The Great Permit Frenzy of September 2014: Sizing Up Manhattan’s Gains

Manhattan WestManhattan West, image from Brookfield

The Great Permit Frenzy of September 2014 is now over, but its impact is unlikely to be felt for months – or even years – as administrative permit filings often predate actual construction by a wide margin. YIMBY has collected all Manhattan filings from the last 30 days for buildings of 10 stories or more, and while growth will not be immediate, it’s clear that the boom will transform the city’s skyline.

The frenzy resulted in 33 applications for new buildings of 10 stories or more over the past month. Within that subset, 11 towers will rise 300 feet or taller, eight will rise over 400 feet, and the tallest four buildings top out at over 700 feet above ground level. (spreadsheet at link)
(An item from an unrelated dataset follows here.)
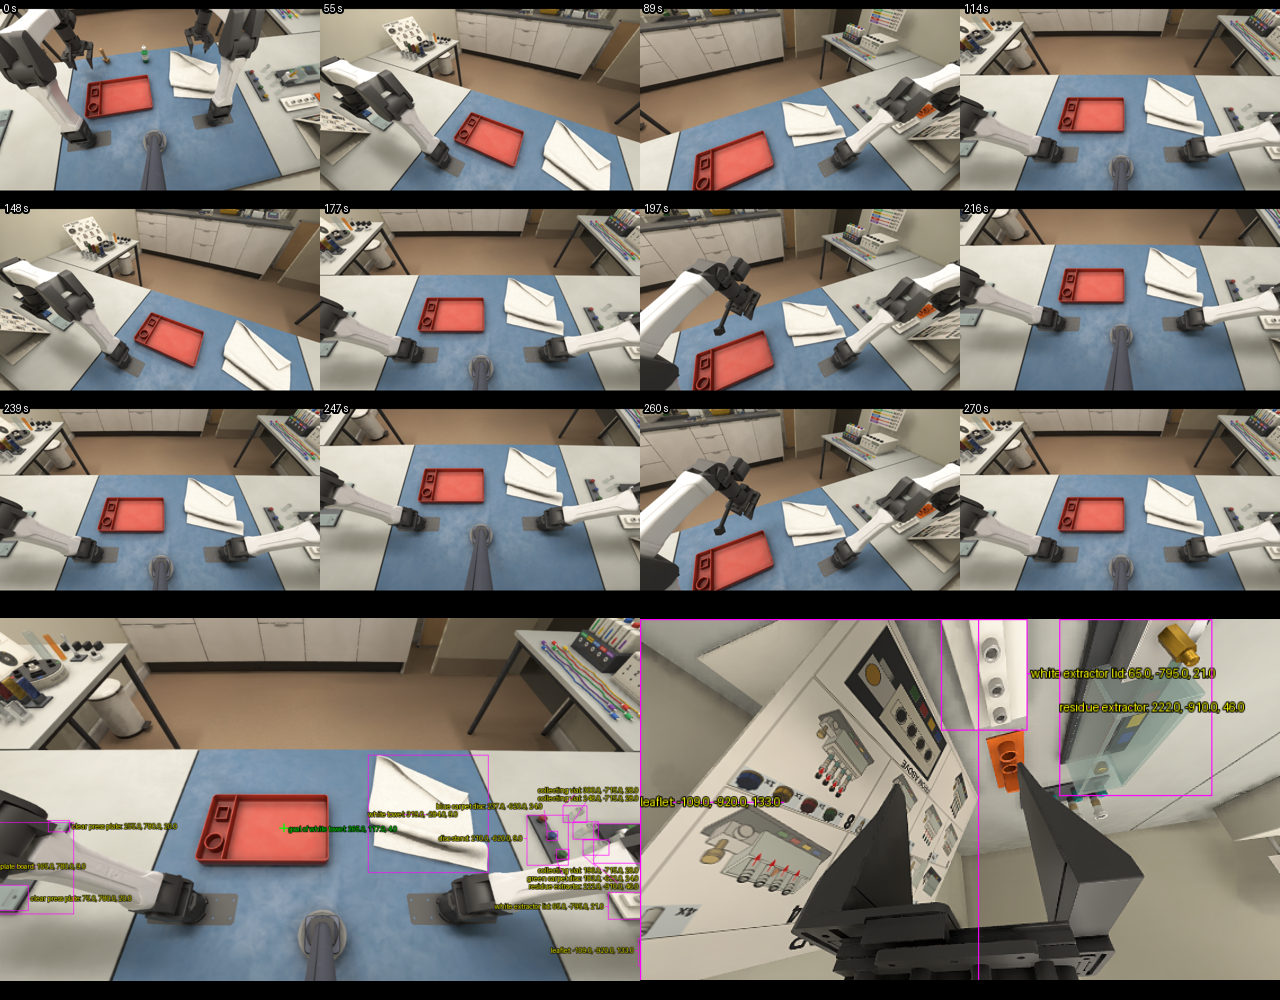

Among the 33 projects, four will be hotels, yielding a total of over 700 new rooms. The tallest on the list is also the sole office building, at 401 Ninth Avenue, which will become one of Brookfield’s Manhattan West towers.

The aggregate unit count between the remaining residential structures — 28 in all — is 2,000 new apartments, which is an impressive number for a city that is generally lacking in new construction (especially when compared to global rivals, where New York ranks alongside Paris). Turning the city into a museum is one way to both “preserve character” of existing structures and raise prices to astronomical levels.

A reflection of this pressure — ultimately a symptom of unmet demand — is how small the unit counts for 30-plus-floor buildings have become. Both the 35-story 131 West 23rd Street and the 37-story 118 East 59th Street will clock in at under one unit per level, reflecting multi-story apartments that will command extraordinary prices. The developments will have 21 and 29 residences, respectively, and illustrate how allowed density does not account for the reality that, on a per capita basis, New Yorkers are taking up more space. This is a trend that started when the first subways and elevated trains allowed New Yorkers to escape the slums of the Lower West Side for the leafier environs of Upper Manhattan and the outer boroughs, and continues to this day.

Besides Brookfield’s first office tower, permits also went up for 101 Murray Street and 15 East 30th Street. 101 Murray could become downtown’s tallest residential building, likely clocking in with an actual roof around 950 feet above street level, while 15 East 30th Street will become the tallest structure between the Empire State Building and Lower Manhattan, standing 825 feet tall.

101 Tribeca

101 Murray, image by KPF

Collectively, the number of filings for towers over the past thirty days rivals the entire skylines of many mid-sized American cities – and even large European ones – and signals just how extreme the development pressure in Manhattan has become. In the last month alone, the number of buildings over 500 feet that New York has seen permit filings for actually surpasses the total number of such structures in Cleveland, New Orleans, Austin and Baltimore.

470 Eleventh Avenue

Hudson Rise Hotel, image by Archilier Architects, another 700′ building that saw filings this month

Imminent changes to the building code are also to blame for the Great Permit Frenzy of September 2014, as developers have been forced to submit applications under the current code to avoid having to re-do architectural plans. The next few months will be marked by a flurry of post-approval amendments, filed to correct mistakes and fill the gaps in plans submitted this month.

The building code is complex and the changes coming in 2014 have not yet been fully digested by most in the city’s construction industry, so architects have naturally preferred to submit their plans under the old 2008 code, avoiding the uncertainty that comes with a new regime. And thus, while the end-results of the Frenzy are ultimately the result of pent-up demand, the sudden surge in filings is also a function of imminent changes to administrative red tape.